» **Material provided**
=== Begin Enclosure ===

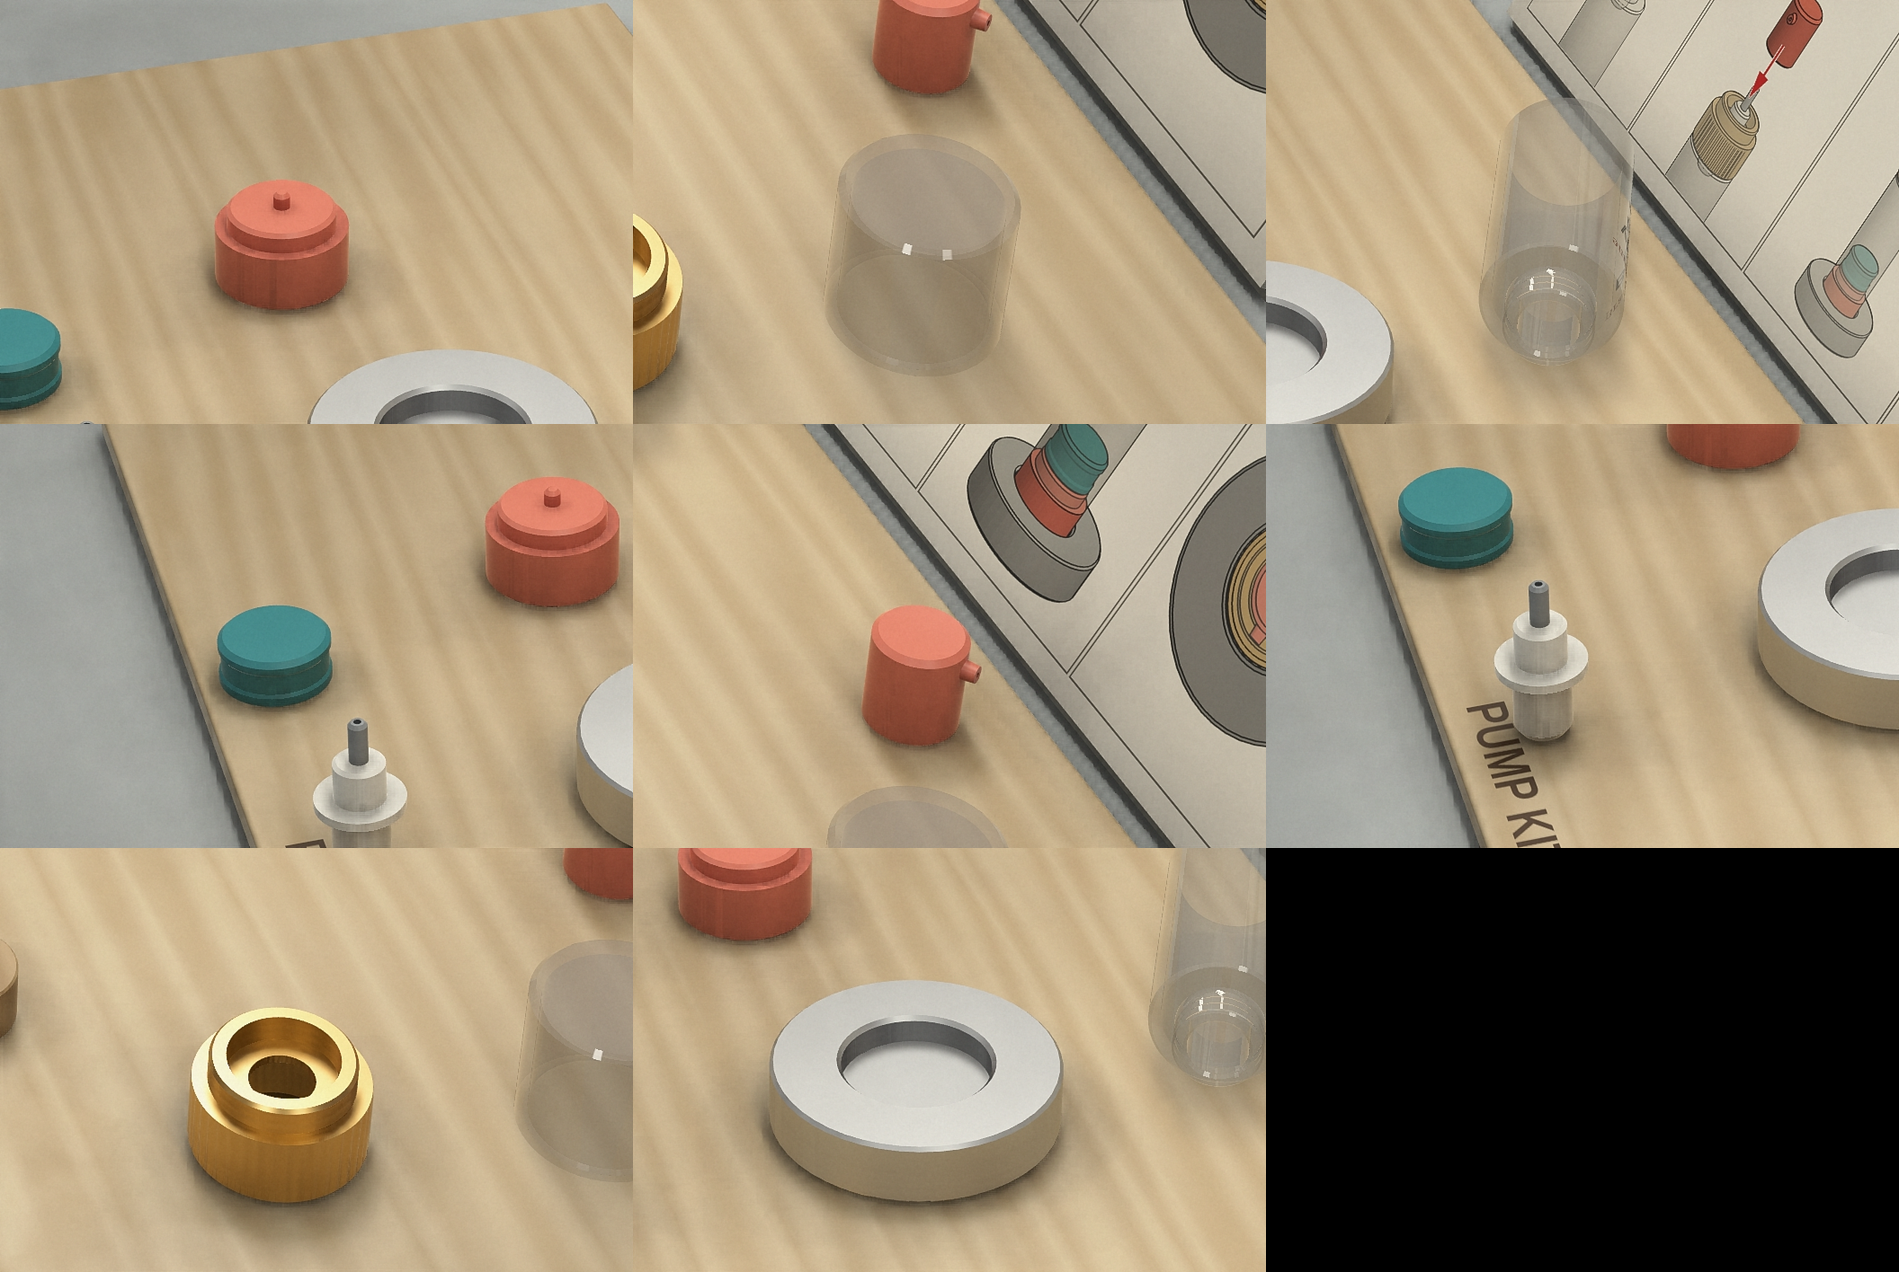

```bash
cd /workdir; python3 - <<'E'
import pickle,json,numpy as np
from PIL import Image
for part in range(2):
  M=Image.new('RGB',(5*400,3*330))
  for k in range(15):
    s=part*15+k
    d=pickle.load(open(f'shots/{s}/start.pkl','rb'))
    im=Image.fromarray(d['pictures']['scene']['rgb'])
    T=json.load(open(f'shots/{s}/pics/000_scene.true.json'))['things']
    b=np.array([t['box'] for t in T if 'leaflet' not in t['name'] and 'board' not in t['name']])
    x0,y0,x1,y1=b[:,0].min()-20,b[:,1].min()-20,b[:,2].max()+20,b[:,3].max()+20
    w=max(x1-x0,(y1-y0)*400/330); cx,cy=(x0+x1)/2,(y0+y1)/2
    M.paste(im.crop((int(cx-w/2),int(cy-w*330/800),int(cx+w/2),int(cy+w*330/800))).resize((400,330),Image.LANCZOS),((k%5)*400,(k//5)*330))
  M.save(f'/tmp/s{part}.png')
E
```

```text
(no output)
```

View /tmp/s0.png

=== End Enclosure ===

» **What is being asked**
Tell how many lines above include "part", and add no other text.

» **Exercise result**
3